The game, called
Sea Quest Hero and developed by Deutsche Telekom and Alzheimer’s
Research UK, was launched in May and has already generated
enough data to help create a global benchmark for the human
brain's navigational processes and how they vary between men and
women, and between the young and old.
It has been played more than 2.4 million times worldwide, giving
more than 9,400 years' worth of equivalent lab-based research,
the scientists said on Wednesday - and is showing the potential
to be able to help diagnose dementia earlier.
According to the World Health Organization, the total number of
people with dementia in 2015 was estimated at 47.5 million, and
that number is rising rapidly as life expectancy increases and
societies age.
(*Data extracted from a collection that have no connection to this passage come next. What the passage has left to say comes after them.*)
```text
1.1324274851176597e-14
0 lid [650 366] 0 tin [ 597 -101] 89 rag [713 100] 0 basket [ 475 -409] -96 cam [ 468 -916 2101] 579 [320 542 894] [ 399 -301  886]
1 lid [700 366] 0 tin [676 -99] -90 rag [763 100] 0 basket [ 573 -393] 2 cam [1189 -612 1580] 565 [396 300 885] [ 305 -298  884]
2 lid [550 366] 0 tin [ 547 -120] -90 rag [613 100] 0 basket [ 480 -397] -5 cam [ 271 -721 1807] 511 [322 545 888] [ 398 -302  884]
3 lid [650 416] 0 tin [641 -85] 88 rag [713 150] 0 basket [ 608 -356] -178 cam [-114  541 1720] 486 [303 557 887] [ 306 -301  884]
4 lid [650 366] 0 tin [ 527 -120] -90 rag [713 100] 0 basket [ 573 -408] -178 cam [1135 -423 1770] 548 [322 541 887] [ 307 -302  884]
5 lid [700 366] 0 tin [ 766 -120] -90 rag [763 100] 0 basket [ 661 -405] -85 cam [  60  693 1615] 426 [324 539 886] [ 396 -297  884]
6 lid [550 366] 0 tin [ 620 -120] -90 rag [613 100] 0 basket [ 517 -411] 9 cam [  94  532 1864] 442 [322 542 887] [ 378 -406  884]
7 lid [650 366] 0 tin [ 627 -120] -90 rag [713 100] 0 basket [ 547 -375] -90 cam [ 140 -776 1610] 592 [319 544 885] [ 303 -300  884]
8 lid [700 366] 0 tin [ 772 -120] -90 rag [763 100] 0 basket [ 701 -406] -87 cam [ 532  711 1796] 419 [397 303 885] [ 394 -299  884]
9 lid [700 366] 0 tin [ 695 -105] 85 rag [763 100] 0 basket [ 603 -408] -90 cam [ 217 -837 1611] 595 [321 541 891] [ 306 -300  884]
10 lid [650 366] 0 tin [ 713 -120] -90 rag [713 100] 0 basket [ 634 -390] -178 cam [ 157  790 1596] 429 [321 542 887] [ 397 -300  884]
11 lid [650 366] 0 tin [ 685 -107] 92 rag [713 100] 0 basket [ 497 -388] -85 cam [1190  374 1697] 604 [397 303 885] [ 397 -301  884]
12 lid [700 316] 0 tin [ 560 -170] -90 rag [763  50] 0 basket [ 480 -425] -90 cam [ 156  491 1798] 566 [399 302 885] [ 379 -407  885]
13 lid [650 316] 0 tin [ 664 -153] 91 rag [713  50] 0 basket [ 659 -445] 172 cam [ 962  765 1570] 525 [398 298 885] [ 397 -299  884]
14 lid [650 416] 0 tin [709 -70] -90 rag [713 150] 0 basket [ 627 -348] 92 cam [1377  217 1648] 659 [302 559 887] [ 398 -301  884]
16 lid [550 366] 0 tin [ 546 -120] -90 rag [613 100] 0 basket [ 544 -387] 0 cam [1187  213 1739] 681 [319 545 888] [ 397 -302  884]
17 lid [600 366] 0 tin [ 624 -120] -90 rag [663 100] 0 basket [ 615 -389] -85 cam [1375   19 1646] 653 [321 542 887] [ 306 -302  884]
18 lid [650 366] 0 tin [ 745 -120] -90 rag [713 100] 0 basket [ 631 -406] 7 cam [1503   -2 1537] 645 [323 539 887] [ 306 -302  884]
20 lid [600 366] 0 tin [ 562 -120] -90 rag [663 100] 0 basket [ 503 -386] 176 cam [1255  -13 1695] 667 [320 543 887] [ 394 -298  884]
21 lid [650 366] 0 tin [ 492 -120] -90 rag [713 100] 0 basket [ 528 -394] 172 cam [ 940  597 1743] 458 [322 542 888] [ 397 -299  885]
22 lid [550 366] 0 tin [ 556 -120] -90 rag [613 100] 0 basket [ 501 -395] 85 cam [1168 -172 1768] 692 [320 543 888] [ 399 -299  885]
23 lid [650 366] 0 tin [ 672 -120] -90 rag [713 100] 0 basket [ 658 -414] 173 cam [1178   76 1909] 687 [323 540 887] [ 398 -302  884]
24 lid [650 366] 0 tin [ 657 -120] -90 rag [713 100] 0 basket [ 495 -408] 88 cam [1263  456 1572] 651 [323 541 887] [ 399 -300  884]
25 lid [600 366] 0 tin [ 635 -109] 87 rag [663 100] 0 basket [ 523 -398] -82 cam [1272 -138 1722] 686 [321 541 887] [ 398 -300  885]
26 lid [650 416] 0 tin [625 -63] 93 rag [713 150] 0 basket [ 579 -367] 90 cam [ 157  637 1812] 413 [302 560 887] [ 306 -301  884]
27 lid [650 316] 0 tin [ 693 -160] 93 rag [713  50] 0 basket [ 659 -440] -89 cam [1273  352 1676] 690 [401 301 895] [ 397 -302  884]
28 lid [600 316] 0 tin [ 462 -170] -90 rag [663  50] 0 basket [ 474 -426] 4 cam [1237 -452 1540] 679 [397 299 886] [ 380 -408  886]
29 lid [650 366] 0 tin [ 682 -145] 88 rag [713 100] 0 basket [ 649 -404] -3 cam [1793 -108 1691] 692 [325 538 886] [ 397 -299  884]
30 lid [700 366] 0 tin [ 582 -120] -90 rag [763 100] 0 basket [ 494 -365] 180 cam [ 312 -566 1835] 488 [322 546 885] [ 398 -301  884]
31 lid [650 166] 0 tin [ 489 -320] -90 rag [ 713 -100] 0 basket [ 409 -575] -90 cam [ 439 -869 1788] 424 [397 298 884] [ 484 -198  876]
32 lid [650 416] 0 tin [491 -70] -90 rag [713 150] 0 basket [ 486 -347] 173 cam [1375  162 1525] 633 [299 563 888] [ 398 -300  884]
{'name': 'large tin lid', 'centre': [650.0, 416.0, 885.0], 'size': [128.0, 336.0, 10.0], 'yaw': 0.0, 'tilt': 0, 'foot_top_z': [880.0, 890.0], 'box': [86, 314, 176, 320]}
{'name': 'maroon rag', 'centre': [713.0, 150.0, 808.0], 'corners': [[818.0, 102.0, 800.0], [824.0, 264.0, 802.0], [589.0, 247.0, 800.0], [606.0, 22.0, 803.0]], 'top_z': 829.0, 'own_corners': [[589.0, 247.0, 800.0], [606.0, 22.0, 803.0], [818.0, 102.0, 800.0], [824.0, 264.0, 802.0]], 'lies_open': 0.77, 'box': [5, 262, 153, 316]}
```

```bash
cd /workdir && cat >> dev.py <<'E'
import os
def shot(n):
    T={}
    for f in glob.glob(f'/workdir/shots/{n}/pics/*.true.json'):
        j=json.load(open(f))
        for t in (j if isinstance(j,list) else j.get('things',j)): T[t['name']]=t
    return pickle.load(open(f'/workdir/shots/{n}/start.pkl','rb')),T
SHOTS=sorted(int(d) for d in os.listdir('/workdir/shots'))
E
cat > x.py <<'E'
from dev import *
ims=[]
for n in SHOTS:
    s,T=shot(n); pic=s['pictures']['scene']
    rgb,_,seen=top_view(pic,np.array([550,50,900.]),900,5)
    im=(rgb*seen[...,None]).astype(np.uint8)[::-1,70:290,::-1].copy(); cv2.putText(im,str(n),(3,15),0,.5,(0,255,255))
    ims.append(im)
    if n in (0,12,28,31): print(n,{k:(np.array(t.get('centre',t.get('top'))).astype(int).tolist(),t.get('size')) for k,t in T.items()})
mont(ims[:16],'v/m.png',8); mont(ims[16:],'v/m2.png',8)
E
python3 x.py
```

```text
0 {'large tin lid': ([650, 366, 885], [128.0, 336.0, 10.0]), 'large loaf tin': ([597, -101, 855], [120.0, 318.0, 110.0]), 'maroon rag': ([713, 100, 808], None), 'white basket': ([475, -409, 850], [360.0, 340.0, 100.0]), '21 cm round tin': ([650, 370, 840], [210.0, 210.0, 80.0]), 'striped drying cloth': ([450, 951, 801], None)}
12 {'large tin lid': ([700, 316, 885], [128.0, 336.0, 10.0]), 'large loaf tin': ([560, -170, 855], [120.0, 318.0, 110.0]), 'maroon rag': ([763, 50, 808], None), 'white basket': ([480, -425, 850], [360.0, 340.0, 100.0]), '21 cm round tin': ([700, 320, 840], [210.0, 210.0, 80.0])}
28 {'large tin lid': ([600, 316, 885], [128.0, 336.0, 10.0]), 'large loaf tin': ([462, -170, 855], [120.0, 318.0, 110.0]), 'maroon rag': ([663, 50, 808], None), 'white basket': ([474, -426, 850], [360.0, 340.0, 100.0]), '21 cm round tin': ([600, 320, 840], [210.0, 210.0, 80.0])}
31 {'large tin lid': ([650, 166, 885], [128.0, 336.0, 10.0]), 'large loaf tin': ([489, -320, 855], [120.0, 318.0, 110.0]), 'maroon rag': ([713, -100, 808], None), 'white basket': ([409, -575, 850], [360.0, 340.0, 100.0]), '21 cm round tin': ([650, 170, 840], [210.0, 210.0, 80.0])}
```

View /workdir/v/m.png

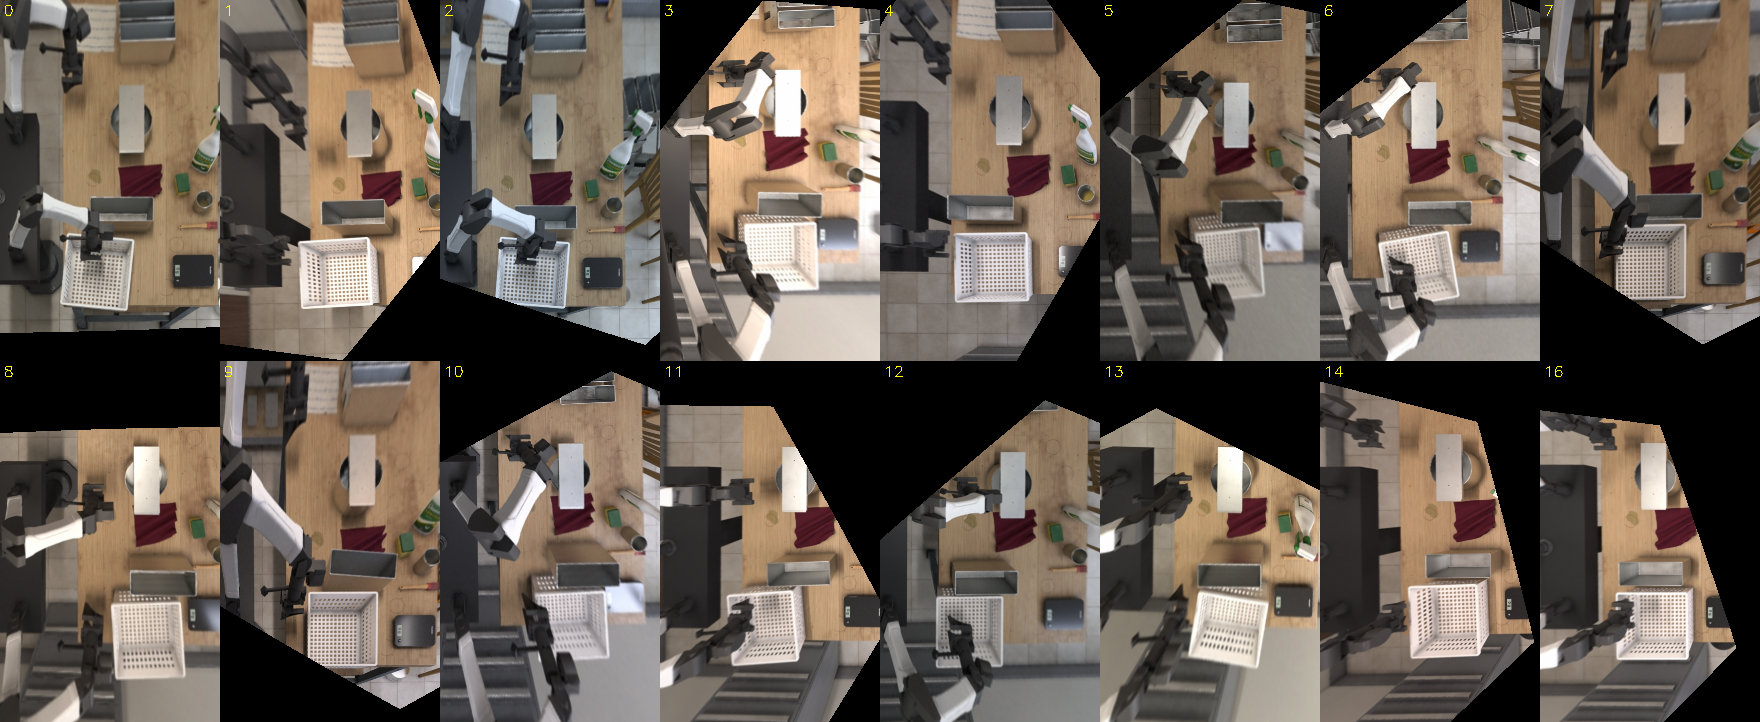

Case numbers are projected to reach 75.6 million
by 2030, and to more than triple between now and 2050.
The incurable condition is a leading cause of disability and
dependency, and is starting to overtake heart disease as a cause
of death in some developed countries.
Dementia is caused by brain diseases, most commonly Alzheimer's
disease, which result in the loss of brain cells and affect
memory, thinking, behavior, navigational and spatial abilities
and the ability to perform everyday activities.
Hugo Spiers, a neuroscientist at Britain's University College
London who led the research team, said the Sea Hero study was
unprecedented in both scale and accuracy.
"The findings the game is yielding have enormous potential to
support vital developments in dementia research," he said.
In preliminary results, published and presented at a
neuroscience conference in the United States, scientists found
that spatial navigation abilities start to decline from early
adulthood continue on this trajectory.
Players aged 19, for example, were 74 percent likely to
accurately hit a target during the game, compared with 46
percent among 75-year-old players.
Spiers said this was in stark contrast to findings of previous
small studies, which suggest declines start much later.
While memory deterioration is a fairly normal part of ageing,
Spiers explained that becoming completely disoriented is not. It
is, however, common in people developing dementia.
This means the benchmark established by the initial data from
Sea Hero Quest players paves the way to finding the earliest
spatial navigational changes, he said. This makes dementia
potentially diagnosable long before someone displays symptoms of
general memory loss. In turn, this could allow for earlier
diagnosis and treatment of patients.
Since the game's data shows changes in spatial navigation
abilities - both declines and improvements - it could also be
used in future drug trials to assess the effectiveness of
possible treatments, the researchers said.